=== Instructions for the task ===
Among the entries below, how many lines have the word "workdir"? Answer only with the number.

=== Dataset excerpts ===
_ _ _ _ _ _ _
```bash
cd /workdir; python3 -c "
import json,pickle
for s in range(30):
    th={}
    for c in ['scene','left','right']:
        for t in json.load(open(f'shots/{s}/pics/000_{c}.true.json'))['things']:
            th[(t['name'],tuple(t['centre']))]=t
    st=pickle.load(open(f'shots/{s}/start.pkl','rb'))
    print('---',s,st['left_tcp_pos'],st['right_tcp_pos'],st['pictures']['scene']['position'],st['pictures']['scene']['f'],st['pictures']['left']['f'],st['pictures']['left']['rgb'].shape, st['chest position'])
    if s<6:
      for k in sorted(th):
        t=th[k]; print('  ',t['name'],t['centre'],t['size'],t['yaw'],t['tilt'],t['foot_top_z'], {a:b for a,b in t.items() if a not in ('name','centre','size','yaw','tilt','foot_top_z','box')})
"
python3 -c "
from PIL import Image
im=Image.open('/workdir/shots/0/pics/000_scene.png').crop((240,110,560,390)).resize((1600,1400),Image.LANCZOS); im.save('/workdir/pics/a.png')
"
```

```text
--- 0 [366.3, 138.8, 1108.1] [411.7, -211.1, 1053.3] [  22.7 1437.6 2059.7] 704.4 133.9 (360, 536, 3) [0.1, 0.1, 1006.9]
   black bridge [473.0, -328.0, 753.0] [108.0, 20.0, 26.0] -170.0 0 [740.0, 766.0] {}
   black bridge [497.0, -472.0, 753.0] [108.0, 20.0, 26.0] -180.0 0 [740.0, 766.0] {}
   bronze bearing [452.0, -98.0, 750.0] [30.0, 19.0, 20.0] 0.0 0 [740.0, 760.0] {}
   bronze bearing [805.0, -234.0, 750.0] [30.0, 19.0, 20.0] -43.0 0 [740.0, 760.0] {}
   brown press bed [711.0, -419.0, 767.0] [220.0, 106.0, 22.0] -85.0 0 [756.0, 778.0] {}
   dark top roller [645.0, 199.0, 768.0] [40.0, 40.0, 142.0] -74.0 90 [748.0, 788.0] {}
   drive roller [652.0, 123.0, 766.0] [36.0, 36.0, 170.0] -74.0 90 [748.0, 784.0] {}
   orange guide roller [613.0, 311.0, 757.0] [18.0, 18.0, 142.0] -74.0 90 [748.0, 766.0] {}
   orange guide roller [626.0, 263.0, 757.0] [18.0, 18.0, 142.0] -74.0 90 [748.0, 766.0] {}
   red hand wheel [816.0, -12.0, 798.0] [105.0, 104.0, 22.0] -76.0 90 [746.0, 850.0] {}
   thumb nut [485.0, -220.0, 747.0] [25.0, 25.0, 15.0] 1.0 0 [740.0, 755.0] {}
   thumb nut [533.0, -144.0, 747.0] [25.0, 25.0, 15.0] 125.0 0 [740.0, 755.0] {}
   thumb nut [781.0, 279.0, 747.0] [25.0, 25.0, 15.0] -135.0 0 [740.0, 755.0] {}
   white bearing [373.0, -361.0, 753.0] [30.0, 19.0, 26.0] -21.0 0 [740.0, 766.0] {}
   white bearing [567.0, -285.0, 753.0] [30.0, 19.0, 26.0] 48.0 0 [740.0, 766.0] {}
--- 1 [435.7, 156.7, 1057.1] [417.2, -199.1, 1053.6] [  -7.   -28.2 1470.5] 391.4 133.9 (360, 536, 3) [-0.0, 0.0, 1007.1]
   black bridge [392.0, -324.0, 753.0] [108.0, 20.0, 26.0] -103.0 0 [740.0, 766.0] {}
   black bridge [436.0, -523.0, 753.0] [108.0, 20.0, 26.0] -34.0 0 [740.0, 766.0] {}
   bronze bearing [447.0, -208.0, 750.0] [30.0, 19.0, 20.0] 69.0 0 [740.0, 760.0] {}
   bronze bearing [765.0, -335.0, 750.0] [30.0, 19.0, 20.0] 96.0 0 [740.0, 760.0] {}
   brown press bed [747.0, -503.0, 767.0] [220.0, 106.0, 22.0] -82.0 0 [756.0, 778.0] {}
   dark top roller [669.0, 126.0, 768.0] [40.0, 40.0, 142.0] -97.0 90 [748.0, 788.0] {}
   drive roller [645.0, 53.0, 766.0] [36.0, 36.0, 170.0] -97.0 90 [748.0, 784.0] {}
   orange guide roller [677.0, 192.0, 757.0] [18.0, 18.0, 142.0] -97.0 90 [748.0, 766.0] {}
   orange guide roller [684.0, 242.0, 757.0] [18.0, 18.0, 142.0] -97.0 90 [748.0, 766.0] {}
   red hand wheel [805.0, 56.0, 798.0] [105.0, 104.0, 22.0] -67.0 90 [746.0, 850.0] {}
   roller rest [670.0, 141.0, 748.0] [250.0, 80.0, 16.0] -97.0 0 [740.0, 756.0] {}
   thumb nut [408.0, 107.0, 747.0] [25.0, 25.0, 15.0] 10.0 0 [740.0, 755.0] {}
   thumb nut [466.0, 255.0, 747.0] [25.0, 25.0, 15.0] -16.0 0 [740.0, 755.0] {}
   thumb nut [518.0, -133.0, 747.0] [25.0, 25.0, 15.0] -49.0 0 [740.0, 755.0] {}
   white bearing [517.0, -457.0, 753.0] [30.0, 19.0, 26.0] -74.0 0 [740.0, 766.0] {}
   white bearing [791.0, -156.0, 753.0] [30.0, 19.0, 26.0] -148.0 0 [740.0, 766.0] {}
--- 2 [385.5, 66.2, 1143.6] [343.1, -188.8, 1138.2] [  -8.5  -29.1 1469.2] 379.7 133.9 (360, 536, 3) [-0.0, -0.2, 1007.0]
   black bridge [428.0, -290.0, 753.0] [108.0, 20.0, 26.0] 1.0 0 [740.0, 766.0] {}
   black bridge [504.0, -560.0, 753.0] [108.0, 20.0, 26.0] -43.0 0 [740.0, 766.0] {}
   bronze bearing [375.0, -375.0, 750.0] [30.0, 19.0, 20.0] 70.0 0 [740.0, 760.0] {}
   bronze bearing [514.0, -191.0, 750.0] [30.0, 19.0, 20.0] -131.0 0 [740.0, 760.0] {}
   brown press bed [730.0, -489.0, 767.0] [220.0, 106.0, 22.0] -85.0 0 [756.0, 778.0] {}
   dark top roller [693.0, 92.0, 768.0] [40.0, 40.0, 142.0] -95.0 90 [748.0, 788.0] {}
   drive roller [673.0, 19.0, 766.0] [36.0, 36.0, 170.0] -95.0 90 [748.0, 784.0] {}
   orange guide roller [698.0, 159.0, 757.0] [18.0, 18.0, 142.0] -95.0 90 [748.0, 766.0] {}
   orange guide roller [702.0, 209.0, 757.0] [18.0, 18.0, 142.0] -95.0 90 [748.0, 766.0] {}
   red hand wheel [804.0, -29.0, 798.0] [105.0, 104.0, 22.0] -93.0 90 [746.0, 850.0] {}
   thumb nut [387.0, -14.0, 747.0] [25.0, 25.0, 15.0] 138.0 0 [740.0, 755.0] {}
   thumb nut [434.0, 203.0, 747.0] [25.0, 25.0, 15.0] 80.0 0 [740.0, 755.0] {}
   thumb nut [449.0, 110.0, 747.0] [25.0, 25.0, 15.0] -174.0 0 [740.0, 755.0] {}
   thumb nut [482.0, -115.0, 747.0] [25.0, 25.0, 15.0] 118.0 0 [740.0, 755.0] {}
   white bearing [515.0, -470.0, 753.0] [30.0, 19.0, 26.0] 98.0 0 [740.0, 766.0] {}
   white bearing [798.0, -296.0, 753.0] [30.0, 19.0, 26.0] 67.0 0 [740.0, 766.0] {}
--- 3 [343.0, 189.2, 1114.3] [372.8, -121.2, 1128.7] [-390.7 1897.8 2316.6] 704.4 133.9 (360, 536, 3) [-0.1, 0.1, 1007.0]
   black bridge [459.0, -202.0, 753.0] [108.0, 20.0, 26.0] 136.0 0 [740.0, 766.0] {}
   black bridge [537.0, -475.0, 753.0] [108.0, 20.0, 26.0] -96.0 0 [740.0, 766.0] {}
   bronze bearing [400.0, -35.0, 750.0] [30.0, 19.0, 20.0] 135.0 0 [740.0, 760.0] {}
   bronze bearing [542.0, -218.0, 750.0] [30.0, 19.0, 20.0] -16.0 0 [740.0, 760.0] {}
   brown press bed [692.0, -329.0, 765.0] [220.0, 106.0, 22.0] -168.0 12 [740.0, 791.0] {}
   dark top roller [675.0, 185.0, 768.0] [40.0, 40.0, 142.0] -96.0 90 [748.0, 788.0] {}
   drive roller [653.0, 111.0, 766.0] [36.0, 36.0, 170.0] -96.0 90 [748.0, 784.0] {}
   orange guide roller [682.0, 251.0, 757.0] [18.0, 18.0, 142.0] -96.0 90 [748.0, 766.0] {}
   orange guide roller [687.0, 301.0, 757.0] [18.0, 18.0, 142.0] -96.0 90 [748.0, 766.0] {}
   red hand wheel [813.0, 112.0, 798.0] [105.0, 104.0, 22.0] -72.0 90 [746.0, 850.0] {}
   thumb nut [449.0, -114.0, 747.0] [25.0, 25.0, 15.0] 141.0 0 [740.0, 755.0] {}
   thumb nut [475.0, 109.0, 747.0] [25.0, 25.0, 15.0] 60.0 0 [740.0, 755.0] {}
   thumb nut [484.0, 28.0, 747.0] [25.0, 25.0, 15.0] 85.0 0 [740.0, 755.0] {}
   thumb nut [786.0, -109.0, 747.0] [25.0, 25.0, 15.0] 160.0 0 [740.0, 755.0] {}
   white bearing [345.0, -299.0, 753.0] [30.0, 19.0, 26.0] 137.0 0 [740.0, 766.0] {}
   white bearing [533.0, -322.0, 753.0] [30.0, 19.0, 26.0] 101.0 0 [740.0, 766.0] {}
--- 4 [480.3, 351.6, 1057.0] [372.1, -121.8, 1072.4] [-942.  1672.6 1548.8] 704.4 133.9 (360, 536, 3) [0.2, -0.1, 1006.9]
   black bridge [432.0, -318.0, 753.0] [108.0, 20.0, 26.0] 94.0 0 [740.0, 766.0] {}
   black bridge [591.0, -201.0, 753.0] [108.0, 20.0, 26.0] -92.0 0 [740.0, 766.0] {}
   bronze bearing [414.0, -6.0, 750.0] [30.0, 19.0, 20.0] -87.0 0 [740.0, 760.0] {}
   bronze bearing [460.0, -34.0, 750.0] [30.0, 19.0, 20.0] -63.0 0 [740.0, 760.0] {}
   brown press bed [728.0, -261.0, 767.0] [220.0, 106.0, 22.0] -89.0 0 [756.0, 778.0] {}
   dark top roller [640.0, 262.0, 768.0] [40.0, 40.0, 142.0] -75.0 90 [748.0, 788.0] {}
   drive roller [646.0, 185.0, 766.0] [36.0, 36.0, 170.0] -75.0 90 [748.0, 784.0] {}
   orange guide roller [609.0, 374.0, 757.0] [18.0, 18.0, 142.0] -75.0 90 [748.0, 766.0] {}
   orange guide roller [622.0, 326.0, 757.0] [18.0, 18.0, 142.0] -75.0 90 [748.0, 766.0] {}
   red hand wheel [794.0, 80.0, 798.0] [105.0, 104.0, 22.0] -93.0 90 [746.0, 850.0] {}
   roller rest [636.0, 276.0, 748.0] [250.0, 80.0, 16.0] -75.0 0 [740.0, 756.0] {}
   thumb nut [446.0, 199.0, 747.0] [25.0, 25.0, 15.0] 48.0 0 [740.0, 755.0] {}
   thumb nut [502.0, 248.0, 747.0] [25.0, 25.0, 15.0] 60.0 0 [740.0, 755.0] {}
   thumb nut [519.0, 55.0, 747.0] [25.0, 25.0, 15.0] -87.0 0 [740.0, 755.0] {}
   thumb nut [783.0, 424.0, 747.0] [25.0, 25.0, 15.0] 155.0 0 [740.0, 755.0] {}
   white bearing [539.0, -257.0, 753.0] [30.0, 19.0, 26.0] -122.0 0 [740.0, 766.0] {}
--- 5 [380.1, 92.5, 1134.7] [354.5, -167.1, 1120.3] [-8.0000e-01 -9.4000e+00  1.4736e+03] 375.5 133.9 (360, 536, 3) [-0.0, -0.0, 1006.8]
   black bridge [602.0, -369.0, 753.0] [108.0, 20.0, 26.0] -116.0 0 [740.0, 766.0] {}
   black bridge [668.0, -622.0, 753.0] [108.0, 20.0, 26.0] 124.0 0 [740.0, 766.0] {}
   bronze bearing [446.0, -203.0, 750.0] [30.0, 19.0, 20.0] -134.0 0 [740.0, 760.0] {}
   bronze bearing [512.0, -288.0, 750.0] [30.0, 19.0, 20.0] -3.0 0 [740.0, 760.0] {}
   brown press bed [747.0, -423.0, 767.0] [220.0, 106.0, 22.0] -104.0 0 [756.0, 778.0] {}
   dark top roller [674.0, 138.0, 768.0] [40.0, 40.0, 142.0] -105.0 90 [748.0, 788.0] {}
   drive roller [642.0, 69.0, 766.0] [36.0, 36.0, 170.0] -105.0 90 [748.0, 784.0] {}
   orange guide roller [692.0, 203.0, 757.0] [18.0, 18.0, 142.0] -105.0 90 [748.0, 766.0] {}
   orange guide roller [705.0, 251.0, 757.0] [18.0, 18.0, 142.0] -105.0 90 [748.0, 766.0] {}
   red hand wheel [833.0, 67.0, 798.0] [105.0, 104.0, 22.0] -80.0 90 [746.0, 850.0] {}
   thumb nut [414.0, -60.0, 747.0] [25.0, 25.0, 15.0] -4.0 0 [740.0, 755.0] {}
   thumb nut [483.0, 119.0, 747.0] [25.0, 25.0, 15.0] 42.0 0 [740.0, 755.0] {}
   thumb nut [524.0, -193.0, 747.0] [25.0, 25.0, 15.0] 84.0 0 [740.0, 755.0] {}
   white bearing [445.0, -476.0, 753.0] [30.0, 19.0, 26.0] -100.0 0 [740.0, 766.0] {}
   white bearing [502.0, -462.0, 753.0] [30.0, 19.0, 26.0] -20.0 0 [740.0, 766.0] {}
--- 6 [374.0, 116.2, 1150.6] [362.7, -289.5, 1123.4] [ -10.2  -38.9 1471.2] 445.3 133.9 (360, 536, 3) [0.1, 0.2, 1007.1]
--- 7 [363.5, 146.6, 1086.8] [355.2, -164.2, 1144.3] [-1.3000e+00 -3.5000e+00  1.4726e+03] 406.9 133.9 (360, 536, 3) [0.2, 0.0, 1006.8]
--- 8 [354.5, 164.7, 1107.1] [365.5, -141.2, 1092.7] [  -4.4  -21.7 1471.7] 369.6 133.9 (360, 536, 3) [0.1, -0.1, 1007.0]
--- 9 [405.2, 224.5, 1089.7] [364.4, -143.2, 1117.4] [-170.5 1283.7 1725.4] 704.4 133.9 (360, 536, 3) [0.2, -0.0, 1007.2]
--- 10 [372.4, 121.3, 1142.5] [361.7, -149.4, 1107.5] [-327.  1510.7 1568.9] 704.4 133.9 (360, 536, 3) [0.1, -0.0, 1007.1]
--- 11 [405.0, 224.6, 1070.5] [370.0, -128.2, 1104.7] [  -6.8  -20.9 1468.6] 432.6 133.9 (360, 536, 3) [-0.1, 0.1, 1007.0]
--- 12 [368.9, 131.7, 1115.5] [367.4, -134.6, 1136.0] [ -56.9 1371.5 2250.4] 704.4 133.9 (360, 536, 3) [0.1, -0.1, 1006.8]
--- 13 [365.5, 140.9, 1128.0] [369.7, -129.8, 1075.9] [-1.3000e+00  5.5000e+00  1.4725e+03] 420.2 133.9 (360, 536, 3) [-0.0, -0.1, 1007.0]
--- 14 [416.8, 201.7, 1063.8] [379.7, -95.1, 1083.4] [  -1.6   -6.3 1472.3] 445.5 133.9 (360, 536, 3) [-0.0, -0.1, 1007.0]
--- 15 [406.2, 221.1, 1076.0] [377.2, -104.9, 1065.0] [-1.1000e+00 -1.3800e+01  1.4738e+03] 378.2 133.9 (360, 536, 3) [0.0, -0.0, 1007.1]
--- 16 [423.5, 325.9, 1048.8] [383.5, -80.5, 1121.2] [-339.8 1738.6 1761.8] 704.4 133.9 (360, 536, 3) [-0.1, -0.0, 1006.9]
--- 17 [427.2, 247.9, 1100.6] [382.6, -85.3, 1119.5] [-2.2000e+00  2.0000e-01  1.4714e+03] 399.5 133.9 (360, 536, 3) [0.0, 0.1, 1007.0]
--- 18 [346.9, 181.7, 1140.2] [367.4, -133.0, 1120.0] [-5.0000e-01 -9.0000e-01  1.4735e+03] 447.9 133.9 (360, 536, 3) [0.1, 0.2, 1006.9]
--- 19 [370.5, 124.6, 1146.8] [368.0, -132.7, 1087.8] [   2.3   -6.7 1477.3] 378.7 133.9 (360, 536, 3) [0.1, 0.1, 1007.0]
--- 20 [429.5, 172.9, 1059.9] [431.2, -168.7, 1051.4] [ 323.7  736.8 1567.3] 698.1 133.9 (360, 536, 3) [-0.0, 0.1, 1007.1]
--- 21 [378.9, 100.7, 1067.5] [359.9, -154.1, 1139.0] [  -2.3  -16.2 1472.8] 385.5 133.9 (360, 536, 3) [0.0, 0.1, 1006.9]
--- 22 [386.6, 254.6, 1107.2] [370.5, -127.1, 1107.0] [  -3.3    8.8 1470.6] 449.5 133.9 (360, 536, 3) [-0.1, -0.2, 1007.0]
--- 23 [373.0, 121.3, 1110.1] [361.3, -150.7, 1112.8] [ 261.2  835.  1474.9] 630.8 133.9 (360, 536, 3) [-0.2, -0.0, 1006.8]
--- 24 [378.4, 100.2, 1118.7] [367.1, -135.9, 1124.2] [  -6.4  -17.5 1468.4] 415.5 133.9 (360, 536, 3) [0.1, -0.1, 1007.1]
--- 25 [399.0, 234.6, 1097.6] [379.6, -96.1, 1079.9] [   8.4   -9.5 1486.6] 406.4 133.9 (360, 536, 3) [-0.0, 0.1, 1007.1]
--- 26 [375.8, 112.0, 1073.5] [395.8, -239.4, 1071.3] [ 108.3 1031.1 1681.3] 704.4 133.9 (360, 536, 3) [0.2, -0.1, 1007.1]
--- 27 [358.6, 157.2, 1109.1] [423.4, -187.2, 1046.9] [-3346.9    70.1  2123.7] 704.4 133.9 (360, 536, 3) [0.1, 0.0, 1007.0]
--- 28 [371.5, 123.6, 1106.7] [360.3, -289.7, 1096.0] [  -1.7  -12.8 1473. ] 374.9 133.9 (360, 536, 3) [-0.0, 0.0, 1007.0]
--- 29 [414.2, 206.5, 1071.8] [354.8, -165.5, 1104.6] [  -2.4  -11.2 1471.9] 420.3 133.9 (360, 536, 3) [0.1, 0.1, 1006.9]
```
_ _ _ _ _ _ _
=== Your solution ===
2